The summit between U.S. President Joe Biden and Chinese president Xi Jinping this week could signal that relations between the world’s two largest economies might soften—despite fundamental differences.
The meeting late Monday came less than a week after Beijing and Washington announced a surprise cooperation on climate change at the COP26 climate summit, saying that they would work together on efforts to curb methane emissions and other climate-related initiatives—which the Biden Administration held up as a small step forward and a sign of possible future cooperation.
Although relations between the countries have spiraled in recent years over issues ranging from trade to Taiwan to technology, the climate agreement and the Xi-Biden summit may indicate that a new era of China-U.S. relations is underway, though experts caution that tensions between the nations are unlikely to be easily solved.

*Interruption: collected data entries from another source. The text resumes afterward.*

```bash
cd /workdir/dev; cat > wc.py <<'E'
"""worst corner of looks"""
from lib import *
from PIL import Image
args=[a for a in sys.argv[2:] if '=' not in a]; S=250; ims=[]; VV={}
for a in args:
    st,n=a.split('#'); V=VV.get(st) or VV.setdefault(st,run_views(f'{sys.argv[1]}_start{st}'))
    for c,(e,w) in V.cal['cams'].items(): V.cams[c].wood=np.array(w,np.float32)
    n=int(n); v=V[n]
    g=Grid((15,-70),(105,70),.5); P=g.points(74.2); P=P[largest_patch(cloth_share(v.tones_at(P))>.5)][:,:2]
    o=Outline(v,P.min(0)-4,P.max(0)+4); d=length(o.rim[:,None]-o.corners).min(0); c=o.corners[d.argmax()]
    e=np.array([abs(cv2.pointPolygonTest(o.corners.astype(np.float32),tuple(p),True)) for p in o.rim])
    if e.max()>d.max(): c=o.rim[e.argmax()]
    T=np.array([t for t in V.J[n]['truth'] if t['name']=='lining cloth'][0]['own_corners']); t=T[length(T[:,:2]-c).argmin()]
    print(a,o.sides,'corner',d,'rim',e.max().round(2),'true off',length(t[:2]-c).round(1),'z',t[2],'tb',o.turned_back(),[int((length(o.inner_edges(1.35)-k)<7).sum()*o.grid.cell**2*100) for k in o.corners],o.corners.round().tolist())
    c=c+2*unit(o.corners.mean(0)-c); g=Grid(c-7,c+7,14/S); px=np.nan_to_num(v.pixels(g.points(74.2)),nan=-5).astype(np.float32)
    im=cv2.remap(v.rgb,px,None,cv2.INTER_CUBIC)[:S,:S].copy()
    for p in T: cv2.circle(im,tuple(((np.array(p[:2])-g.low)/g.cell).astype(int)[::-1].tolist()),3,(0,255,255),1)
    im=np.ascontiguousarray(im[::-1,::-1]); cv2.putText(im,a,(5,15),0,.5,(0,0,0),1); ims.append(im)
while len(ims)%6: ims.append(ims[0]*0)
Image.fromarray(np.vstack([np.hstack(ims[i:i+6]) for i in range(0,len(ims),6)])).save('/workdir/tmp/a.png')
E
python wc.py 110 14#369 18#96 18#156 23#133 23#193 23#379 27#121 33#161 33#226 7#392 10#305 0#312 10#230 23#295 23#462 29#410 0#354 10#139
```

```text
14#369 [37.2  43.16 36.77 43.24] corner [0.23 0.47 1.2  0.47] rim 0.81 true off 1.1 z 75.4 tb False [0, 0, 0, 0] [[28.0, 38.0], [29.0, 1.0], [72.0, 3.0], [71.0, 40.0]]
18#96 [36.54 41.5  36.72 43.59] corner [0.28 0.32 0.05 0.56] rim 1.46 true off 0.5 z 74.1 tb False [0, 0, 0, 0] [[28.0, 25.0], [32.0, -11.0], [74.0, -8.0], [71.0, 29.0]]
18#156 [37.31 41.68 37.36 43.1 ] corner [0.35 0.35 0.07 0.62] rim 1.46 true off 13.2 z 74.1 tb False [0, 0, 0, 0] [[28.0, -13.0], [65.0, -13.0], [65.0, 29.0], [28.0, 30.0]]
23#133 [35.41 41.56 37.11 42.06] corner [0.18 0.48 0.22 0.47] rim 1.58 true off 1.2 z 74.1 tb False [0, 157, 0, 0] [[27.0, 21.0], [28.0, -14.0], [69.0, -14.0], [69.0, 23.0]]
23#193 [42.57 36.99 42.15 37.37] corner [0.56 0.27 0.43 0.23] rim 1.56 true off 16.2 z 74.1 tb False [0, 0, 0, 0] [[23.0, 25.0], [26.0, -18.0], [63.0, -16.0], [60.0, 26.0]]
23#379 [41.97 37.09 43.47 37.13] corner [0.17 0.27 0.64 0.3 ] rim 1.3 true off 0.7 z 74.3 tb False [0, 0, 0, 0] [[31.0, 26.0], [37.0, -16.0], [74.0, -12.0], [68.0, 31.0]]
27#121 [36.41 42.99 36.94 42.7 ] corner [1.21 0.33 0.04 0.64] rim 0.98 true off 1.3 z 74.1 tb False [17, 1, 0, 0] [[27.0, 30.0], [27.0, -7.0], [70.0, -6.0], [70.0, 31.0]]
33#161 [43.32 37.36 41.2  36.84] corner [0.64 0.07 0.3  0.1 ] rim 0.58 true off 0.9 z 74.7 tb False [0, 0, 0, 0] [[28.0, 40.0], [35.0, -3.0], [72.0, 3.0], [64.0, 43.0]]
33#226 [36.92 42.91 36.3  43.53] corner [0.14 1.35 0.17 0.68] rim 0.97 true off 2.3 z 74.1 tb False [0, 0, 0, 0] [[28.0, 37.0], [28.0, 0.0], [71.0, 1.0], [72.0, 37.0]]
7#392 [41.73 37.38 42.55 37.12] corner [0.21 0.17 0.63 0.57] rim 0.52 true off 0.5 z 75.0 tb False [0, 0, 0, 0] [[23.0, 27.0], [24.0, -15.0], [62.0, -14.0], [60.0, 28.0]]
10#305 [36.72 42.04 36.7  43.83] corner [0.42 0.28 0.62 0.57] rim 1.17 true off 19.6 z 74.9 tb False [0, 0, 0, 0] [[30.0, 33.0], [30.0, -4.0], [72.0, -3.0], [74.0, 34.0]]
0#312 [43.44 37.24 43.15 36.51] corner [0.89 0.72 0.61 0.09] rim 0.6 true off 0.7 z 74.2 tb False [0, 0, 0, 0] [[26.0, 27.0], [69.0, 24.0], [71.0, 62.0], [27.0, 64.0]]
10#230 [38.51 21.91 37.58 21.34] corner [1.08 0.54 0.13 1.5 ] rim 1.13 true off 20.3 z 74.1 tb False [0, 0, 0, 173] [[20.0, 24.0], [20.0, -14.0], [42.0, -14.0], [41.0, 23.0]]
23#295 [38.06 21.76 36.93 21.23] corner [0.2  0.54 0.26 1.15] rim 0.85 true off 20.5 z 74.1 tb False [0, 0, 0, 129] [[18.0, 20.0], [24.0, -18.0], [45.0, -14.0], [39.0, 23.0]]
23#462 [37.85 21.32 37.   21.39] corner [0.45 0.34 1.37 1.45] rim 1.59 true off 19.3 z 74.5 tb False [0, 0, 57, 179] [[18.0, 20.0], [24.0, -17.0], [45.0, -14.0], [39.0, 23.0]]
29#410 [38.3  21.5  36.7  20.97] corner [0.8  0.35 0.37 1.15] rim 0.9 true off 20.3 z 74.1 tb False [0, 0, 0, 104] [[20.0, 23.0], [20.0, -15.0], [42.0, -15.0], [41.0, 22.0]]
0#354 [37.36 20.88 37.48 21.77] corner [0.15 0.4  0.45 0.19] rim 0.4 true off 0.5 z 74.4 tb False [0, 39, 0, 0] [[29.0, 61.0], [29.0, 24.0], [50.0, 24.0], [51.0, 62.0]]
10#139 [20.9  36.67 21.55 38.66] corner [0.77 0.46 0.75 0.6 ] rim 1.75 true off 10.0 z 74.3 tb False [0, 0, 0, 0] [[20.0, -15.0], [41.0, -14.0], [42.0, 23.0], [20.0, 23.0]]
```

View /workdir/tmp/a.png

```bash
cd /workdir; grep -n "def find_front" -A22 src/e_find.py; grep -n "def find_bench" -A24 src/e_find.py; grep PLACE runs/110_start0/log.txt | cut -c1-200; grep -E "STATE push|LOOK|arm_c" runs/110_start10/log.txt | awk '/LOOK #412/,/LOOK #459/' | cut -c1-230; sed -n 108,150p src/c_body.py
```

“I think we previously liked to think that this was a Donald Trump problem, but it’s quite clear that it’s not specific to the Trump Administration and it’s structural,” says professor Steve Tsang, director of SOAS China Institute at the University of London.
‘Playing with fire’
The tone of the meeting, which took place via video was reportedly cordial. Xi greeted the U.S. president as his “old friend.” Biden and Xi have spent time together over the past decade, including eating at a noodle shop in Beijing in 2011 when both Xi and Biden were vice presidents of their respective nations.
Despite their history, the leaders’ conversation covered a wide range of contentious issues. Biden raised concerns about human rights abuses in Xinjiang, Tibet and Hong Kong, and about China’s “unfair trade and economic policies,” the White House statement said.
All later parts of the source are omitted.